C’est dans ces occasions que le film Festen a été évoqué pour décrire l’état émotionnel du groupe. Nous serions donc, comme cette famille, réunis dans une sorte de salle à manger remplie d’invités au moment précis où Christian, le fils aîné se lève et s’adresse dans un discours solennel à son père. Tous attendent un compliment pour les 60 ans d’un père unanimement aimé et respecté, Christian affirme tranquillement, le verre à la main que ce père l’a violé quand il était enfant, et que cette mère, témoin de l’acte, a fait comme si rien ne s’était passé.
La réaction première de la majorité des présents est de maintenir la cohésion du groupe et d’expulser, punir et battre celui qui a parlé. Puis tous se dispersent après l’aveu du père. Le groupe de supervision pourrait être uni par une sorte de pacte collectif implicite de déni.

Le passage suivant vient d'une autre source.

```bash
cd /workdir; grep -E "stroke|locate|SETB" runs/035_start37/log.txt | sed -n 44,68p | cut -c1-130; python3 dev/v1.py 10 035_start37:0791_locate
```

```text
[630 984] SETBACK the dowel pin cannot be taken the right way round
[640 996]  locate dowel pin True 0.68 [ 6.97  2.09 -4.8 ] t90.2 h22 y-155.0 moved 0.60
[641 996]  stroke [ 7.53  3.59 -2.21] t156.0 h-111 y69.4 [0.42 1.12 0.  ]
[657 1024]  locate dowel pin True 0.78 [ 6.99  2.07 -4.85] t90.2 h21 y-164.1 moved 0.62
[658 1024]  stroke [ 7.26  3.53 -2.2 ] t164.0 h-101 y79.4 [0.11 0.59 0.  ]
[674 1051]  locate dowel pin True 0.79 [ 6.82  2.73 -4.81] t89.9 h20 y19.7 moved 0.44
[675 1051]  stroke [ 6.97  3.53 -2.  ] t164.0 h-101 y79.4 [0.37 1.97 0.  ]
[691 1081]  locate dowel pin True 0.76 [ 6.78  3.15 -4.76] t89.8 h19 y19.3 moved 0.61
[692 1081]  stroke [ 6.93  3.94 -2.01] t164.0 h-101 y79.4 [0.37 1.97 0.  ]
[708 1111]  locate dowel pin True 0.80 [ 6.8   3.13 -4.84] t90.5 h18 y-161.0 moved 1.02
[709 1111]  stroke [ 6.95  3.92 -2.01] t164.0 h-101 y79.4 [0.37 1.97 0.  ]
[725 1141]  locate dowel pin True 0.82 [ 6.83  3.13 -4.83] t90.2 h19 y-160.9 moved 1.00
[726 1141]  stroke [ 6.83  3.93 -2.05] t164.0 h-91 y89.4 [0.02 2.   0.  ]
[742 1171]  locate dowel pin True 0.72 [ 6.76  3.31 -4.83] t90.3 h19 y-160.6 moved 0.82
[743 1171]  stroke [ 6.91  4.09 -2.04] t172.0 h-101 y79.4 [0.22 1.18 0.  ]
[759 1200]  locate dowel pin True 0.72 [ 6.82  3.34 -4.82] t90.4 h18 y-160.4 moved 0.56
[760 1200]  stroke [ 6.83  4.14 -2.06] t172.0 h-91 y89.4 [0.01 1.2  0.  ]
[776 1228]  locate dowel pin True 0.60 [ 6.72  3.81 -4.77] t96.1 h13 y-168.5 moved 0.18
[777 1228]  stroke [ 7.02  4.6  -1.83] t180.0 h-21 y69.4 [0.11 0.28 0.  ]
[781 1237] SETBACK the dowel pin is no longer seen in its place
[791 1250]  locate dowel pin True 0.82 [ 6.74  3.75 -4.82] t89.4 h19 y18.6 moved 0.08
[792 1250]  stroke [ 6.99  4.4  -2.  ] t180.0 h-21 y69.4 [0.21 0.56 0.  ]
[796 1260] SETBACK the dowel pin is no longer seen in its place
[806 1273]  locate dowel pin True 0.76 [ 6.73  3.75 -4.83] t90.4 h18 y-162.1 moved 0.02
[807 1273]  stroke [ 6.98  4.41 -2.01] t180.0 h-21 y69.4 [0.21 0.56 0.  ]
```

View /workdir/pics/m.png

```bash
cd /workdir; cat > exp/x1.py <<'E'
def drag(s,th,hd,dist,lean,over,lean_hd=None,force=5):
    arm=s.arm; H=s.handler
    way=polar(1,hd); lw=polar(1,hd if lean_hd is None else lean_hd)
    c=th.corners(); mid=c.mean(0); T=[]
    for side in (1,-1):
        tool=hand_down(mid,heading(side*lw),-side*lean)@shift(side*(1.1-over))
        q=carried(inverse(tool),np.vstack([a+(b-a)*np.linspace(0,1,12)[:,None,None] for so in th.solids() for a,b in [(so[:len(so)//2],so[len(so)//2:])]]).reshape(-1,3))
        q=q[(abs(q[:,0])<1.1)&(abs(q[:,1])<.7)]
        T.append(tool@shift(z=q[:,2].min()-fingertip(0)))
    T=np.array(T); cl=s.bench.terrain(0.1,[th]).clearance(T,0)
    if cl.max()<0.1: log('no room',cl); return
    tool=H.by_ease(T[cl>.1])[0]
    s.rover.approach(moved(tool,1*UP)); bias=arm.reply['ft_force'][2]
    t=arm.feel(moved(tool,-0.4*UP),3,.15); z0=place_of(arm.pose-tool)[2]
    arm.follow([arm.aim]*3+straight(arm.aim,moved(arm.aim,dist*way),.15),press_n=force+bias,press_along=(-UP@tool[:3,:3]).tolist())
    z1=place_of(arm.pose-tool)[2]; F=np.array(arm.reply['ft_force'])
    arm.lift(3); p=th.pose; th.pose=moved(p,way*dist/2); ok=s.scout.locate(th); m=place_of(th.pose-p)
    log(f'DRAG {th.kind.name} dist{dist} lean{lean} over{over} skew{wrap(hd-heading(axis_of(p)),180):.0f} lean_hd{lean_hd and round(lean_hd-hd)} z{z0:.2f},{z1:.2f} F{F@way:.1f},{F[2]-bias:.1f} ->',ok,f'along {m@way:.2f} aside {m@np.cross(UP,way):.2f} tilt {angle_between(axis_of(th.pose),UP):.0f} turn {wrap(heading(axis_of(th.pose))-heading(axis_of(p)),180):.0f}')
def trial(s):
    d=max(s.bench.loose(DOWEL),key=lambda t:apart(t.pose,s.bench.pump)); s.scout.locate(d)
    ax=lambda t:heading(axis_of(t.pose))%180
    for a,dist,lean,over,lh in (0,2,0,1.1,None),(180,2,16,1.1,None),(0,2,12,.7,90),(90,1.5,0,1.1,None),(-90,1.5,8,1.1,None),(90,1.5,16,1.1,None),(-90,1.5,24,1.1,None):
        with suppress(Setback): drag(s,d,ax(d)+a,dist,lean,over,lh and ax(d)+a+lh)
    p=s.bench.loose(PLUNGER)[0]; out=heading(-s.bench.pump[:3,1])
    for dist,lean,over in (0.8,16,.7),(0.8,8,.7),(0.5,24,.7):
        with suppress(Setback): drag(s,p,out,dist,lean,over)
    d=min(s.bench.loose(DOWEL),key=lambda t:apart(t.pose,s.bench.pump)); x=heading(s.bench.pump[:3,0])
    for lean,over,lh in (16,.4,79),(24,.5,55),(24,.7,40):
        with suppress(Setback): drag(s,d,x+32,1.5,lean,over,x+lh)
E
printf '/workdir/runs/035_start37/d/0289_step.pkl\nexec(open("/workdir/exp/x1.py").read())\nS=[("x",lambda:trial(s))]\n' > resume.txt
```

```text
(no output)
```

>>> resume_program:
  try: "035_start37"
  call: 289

Les paroles échangées auraient alors pour fonction de préserver à tout prix le groupe.
Le dévoilement d’inceste, au lieu d’être salvateur, peut être traumatique par ses effets de scandale public : désorganisant, insécurisant et culpabilisant. Ce fait a longtemps été une idée reçue servant à renforcer la loi du silence. Puis on a, avec raison, imputé la plupart des effets négatifs de cette traumatisation secondaire à l’inadaptation de nos dispositifs. Les appareils policier, judiciaire, social et thérapeutique n’étaient pas formés pour parer à la crise profonde affectant l’enfant et l’ensemble de sa famille. Pour qu’on cesse d’accuser l’enfant d’avoir, par la puissance de sa parole, détruit une famille, gommant ainsi l’agression dont il se plaint légitimement, il a fallu des années d’évolution des pratiques et de la législation.

C’est ce qu’on fait de la parole de l’enfant qui peut lui donner la puissance sacrée maléfique qu’on lui prête après coup. À travers l’évocation de Festen, les attaques du cadre de la supervision et des collègues présents ou non, c’est l’éthique de la prise de parole qui est interrogée. Celle-ci fut doublement abîmée chez les enfants, une première fois en famille, une seconde fois dans les maladresses institutionnelles, et c’est lors de ces séances de supervision si particulières que ce deuxième traumatisme trouve sa représentation.
Là aussi, c’est l’accueil fait par l’analyste de la dénonciation d’un ou plusieurs adultes dans le groupe qui va être décisif pour le travail avec l’enfant. S’il s’agit de sa hiérarchie, a-t-on le droit de parler ? Quelles sont la limite et l’éthique de l’analyste ? Que fait-il des paroles entendues ? Les répète-t-il ? Les utilise-t-il ? À son tour, l’analyste doit faire ses preuves, tenir une place loyale du côté de la parole, écouter l’inconscient et parier que les traumatismes ne résument pas le destin d’une personne.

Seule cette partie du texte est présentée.